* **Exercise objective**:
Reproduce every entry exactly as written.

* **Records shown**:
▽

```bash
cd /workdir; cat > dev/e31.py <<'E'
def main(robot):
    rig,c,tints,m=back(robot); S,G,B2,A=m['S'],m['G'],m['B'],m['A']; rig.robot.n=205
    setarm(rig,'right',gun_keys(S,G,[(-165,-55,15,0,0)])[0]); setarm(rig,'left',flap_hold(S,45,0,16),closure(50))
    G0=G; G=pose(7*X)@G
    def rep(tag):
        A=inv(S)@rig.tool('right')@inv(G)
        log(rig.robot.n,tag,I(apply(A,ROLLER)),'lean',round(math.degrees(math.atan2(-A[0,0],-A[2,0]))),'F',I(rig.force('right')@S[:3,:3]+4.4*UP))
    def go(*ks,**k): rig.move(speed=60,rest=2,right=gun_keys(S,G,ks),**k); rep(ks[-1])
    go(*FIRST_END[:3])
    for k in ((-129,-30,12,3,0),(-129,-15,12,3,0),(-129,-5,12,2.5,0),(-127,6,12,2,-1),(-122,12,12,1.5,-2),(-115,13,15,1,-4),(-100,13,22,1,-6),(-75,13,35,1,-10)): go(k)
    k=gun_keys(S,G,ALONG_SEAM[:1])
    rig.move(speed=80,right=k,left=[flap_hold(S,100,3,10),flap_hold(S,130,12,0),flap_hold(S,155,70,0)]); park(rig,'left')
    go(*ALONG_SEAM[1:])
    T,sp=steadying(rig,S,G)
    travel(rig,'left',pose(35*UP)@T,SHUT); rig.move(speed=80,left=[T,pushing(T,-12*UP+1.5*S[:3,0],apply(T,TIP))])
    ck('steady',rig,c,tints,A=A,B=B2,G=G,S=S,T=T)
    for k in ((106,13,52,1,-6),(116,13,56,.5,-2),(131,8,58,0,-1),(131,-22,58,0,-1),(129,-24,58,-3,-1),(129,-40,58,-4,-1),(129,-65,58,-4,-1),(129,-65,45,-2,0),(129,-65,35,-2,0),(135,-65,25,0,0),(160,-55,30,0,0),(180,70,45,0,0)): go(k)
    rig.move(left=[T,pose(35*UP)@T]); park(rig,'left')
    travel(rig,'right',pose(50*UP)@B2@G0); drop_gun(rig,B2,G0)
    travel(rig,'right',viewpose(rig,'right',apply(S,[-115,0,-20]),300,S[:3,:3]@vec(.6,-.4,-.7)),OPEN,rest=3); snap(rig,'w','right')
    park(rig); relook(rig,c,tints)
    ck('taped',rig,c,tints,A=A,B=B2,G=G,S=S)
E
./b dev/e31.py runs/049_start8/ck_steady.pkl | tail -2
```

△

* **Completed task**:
```bash
cd /workdir; cat > dev/e31.py <<'E'
def main(robot):
    rig,c,tints,m=back(robot); S,G,B2,A=m['S'],m['G'],m['B'],m['A']; rig.robot.n=205
    setarm(rig,'right',gun_keys(S,G,[(-165,-55,15,0,0)])[0]); setarm(rig,'left',flap_hold(S,45,0,16),closure(50))
    G0=G; G=pose(7*X)@G
    def rep(tag):
        A=inv(S)@rig.tool('right')@inv(G)
        log(rig.robot.n,tag,I(apply(A,ROLLER)),'lean',round(math.degrees(math.atan2(-A[0,0],-A[2,0]))),'F',I(rig.force('right')@S[:3,:3]+4.4*UP))
    def go(*ks,**k): rig.move(speed=60,rest=2,right=gun_keys(S,G,ks),**k); rep(ks[-1])
    go(*FIRST_END[:3])
    for k in ((-129,-30,12,3,0),(-129,-15,12,3,0),(-129,-5,12,2.5,0),(-127,6,12,2,-1),(-122,12,12,1.5,-2),(-115,13,15,1,-4),(-100,13,22,1,-6),(-75,13,35,1,-10)): go(k)
    k=gun_keys(S,G,ALONG_SEAM[:1])
    rig.move(speed=80,right=k,left=[flap_hold(S,100,3,10),flap_hold(S,130,12,0),flap_hold(S,155,70,0)]); park(rig,'left')
    go(*ALONG_SEAM[1:])
    T,sp=steadying(rig,S,G)
    travel(rig,'left',pose(35*UP)@T,SHUT); rig.move(speed=80,left=[T,pushing(T,-12*UP+1.5*S[:3,0],apply(T,TIP))])
    ck('steady',rig,c,tints,A=A,B=B2,G=G,S=S,T=T)
    for k in ((106,13,52,1,-6),(116,13,56,.5,-2),(131,8,58,0,-1),(131,-22,58,0,-1),(129,-24,58,-3,-1),(129,-40,58,-4,-1),(129,-65,58,-4,-1),(129,-65,45,-2,0),(129,-65,35,-2,0),(135,-65,25,0,0),(160,-55,30,0,0),(180,70,45,0,0)): go(k)
    rig.move(left=[T,pose(35*UP)@T]); park(rig,'left')
    travel(rig,'right',pose(50*UP)@B2@G0); drop_gun(rig,B2,G0)
    travel(rig,'right',viewpose(rig,'right',apply(S,[-115,0,-20]),300,S[:3,:3]@vec(.6,-.4,-.7)),OPEN,rest=3); snap(rig,'w','right')
    park(rig); relook(rig,c,tints)
    ck('taped',rig,c,tints,A=A,B=B2,G=G,S=S)
E
./b dev/e31.py runs/049_start8/ck_steady.pkl | tail -2
```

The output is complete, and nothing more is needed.